One could say that a statusbar maintains one stack of messages for display purposes, but allows multiple message producers to maintain sub-stacks of the messages they produced (via context ids).
Status bars are created using .new()
.
Messages are added to the bar’s stack with .gtk_statusbar_push()
.
The message at the top of the stack can be removed using .gtk_statusbar_pop()
. A message can be removed from anywhere in the stack if its message id was recorded at the time it was added. This is done using .gtk_statusbar_remove()
.
CSS node
- Gnome::Gtk3::Statusbar has a single CSS node with name statusbar.
Synopsis
Declaration
unit class Gnome::Gtk3::Statusbar;
also is Gnome::Gtk3::Box;
Uml Diagram
Inheriting this class
Inheriting is done in a special way in that it needs a call from new() to get the native object created by the class you are inheriting from.

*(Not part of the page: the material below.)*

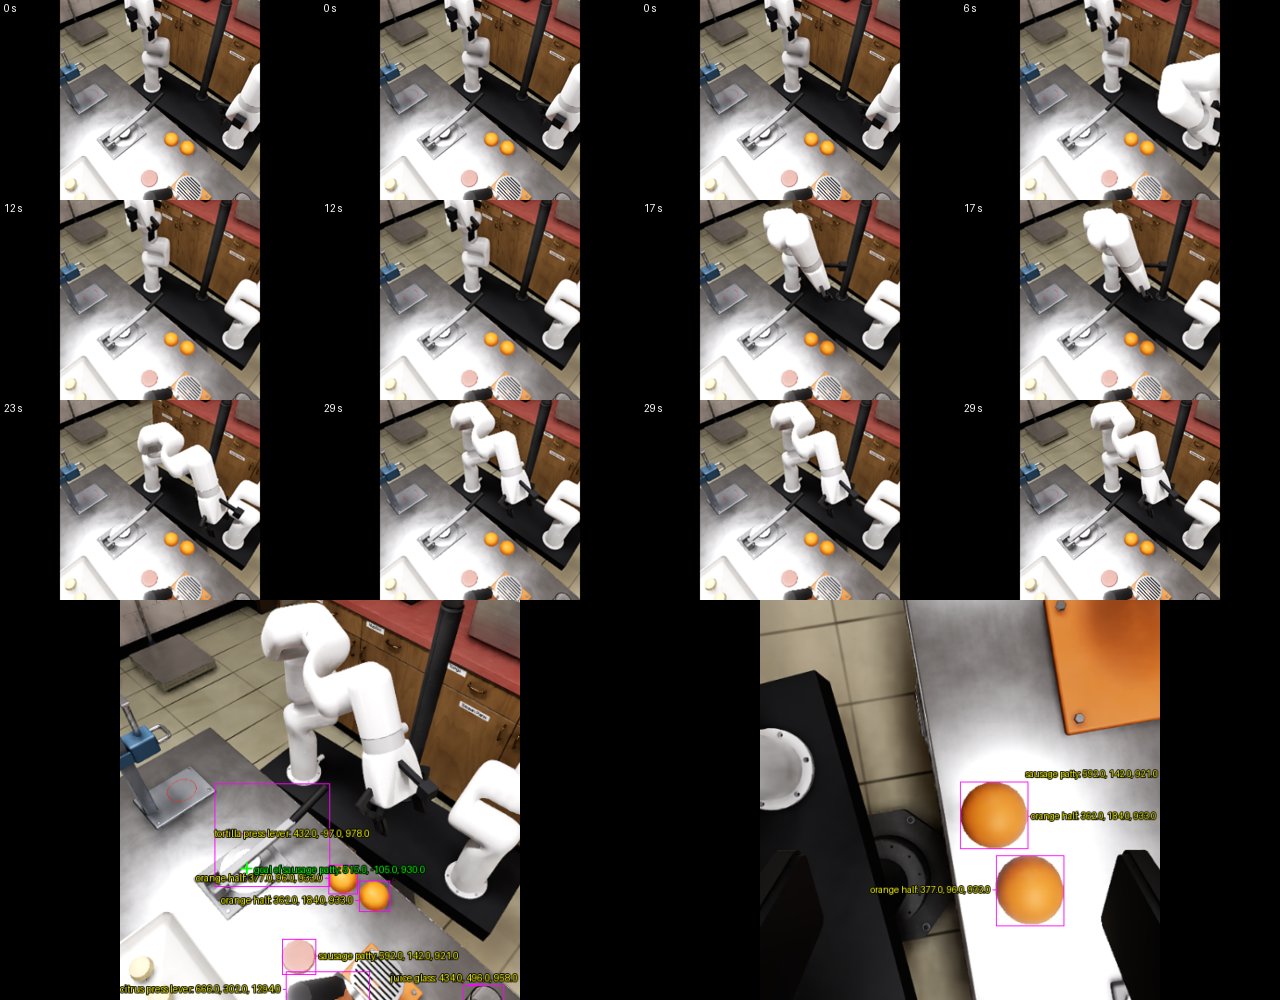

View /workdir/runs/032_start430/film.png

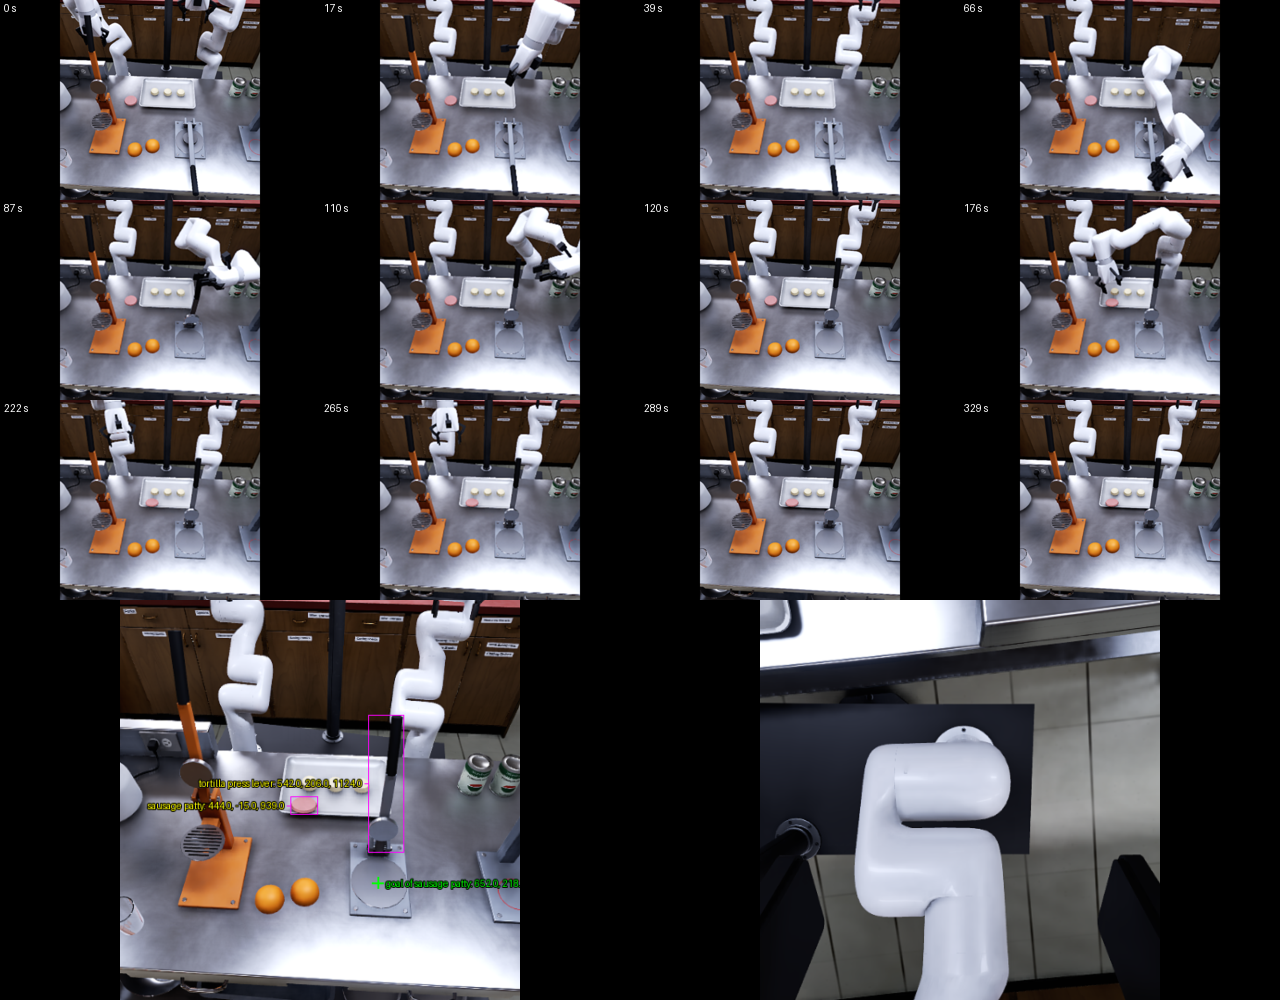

use Gnome::Gtk3::Statusbar;
unit class MyGuiClass;
also is Gnome::Gtk3::Statusbar;
submethod new ( |c ) {
# let the Gnome::Gtk3::Statusbar class process the options
self.bless( :GtkStatusbar, |c);
}
submethod BUILD ( ... ) {
...
}
Methods
new
new()
Creates a new Gnome::Gtk3::Statusbar ready for messages.
multi method new ( )
get-context-id
Returns a new context identifier, given a description of the actual context. Note that the description is not shown in the UI.
Returns: an integer id
method get-context-id ( Str $context_description --> UInt )
- Str $context_description; textual description of what context the new message is being used in
get-message-area, get-message-area-rk
Retrieves the box containing the label widget.
Returns: a Gnome::Gtk3::Box
method get-message-area ( --> N-GObject )
method get-message-area-rk ( --> Gnome::Gtk3::Box )
pop
Removes the first message in the Gnome::Gtk3::Statusbar’s stack with the given context id.
Note that this may not change the displayed message, if the message at the top of the stack has a different context id.
method pop ( UInt $context_id )
- UInt $context_id; a context identifier
push
Pushes a new message onto a statusbar’s stack.
Returns: a message id that can be used with remove()
.
method push ( UInt $context_id, Str $text --> UInt )
-
UInt $context_id; the message’s context id, as returned by
get-context-id()
-
Str $text; the message to add to the statusbar
remove
Forces the removal of a message from a statusbar’s stack. The exact context-id and message-id must be specified.
method remove ( UInt $context_id, UInt $message_id )
-
UInt $context_id; a context identifier
-
UInt $message_id; a message identifier, as returned by
push()
remove-all
Forces the removal of all messages from a statusbar’s stack with the exact context-id.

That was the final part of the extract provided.